Nach diesem Zuspruch sieht die Welt schon ganz anders aus. Ich sehe die Häuser der Siedlung, Bäume, Sträucher, rissigen Asphalt prall und deutlich ins Sonnenlicht treten und fühle mit jenem krebskranken Regisseur, von dem ich gestern in der Zeitung den Ausspruch las: „So schön kann es im Himmel gar nicht sein“.
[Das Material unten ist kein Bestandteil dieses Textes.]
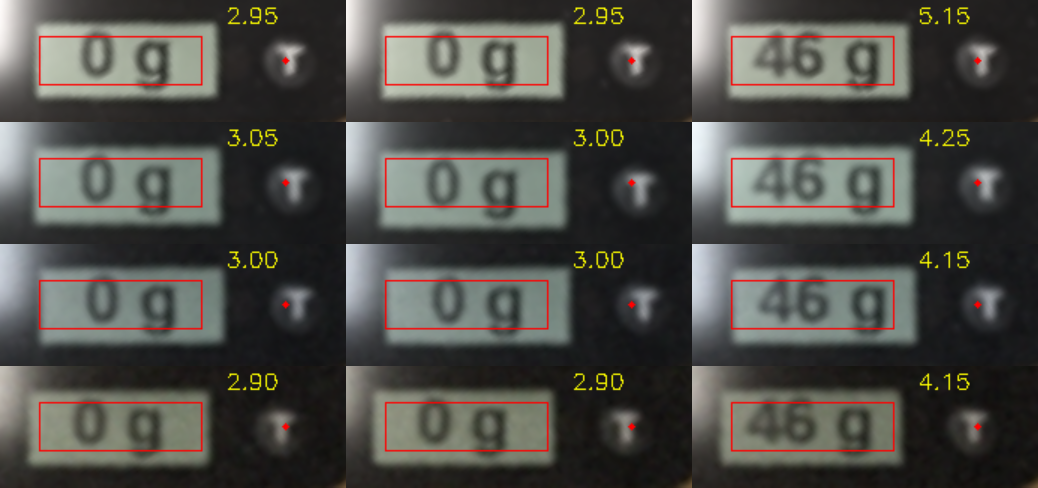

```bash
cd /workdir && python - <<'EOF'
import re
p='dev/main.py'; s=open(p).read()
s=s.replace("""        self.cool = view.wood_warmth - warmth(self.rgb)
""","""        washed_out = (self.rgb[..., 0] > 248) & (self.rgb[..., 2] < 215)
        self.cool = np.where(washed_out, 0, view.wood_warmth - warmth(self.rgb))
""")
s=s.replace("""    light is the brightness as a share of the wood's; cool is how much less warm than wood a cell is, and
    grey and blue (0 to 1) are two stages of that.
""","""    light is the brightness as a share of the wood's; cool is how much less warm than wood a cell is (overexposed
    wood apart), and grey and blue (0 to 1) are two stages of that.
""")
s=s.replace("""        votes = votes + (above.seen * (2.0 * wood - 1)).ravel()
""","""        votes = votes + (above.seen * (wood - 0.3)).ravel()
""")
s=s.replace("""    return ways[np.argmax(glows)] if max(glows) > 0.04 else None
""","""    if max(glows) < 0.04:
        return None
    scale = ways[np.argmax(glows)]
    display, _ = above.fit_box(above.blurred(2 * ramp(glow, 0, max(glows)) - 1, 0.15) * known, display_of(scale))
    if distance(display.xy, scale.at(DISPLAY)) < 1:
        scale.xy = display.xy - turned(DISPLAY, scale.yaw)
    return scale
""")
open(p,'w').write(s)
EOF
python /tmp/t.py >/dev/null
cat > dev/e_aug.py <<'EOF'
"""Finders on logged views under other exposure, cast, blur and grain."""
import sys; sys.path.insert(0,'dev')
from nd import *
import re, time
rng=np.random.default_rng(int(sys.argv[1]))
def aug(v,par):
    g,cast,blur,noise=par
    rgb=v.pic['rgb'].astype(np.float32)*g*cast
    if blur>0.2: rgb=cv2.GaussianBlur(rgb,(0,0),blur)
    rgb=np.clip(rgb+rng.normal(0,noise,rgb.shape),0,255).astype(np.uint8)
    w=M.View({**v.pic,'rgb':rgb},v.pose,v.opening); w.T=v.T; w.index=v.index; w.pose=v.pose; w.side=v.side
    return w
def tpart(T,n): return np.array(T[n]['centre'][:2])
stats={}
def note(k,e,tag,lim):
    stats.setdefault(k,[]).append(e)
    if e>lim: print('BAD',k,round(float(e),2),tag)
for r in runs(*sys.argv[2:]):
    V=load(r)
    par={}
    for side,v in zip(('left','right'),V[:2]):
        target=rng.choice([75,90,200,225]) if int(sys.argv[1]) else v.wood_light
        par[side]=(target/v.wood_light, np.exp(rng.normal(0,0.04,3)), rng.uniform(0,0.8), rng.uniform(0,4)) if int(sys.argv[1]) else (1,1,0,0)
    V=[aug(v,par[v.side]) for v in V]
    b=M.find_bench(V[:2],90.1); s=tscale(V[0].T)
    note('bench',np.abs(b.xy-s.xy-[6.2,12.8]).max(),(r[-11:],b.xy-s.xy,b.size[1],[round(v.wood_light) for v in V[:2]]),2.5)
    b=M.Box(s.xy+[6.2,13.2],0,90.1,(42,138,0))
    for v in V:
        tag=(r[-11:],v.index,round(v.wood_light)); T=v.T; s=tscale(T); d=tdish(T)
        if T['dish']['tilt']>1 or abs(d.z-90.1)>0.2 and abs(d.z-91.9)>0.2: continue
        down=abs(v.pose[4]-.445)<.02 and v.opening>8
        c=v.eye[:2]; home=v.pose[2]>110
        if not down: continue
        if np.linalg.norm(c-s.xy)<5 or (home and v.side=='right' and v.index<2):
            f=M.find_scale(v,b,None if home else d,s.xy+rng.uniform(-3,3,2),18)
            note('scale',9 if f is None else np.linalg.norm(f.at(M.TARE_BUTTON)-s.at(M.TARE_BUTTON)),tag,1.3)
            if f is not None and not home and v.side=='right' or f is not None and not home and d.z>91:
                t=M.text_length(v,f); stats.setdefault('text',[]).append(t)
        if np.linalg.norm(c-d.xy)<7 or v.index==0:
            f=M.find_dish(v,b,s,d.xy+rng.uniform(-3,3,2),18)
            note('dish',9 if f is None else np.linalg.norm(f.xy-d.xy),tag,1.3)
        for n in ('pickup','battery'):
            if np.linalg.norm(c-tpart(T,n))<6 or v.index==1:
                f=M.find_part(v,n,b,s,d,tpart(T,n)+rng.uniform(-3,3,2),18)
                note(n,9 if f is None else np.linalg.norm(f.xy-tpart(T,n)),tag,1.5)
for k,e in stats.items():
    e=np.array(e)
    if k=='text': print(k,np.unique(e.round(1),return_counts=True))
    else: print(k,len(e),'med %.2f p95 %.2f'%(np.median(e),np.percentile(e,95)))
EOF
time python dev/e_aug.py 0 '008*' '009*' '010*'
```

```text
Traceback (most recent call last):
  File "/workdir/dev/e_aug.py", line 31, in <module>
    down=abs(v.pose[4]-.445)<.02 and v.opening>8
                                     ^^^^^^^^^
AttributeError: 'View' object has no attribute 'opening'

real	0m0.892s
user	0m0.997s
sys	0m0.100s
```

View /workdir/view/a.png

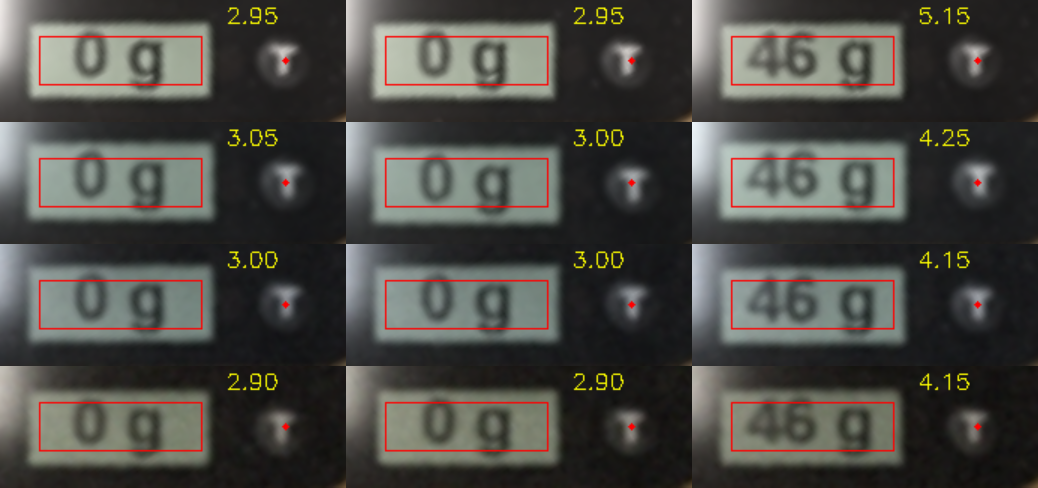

Ich gehe noch weiter als er, ich denke: Vielleicht ist die Welt und ist der Mensch gar nicht so sinnlos entstanden, wenn doch unzählige Bedingungen erfüllt sein mußten, damit so eine Welt wie unsere und solche Menschen wie wir überhaupt entstehen konnten. Mein Freund Fariborz, ein jordanischer Arzt, redet immer von Proteinen  und anderen Dingen, die das geschafft haben, und er verlangt wissenschaftliche Nachweise für alles, was darüber hinaus geht. Ihm möchte ich sagen: „So intelligent können Proteine gar nicht sein.“
Aber nun, da mir Fariborz eingefallen ist, will ich ihm auch Guten Morgen sagen. Er wohnt nämlich nur 5 Fahrminuten entfernt. Er lebt allein, hat zwei Katzen, arbeitet tagsüber in der Klinik und wird wütend, wenn er jemanden etwas behaupten hört, was dieser lediglich glaubt.
 
Obwohl mir mein Haarausfall selbstverständlich vollständig gleichgültig ist, gerät das Gespräch seltsamerweise, ich weiß auch nicht warum, dann auf die Frage von Haarwuchs und Haarausfall. Fariborz scheint sich nicht darüber zu wundern, er schaut mich kurz an und berichtet dann von einem Freund, dem diese Haar-Ausdünnung schon in jüngeren Jahren widerfahren sei. Er habe damals sofort eine Gegenmaßnahme ergriffen und sich eine Perücke konstruieren lassen. Von einem Tag auf den anderen stand er plötzlich völlig verändert vor Fariborz, ja, er hatte seine Identität verloren. Aber ihn zierte ein prächtiger, mittelbrauner Wuschelkopf.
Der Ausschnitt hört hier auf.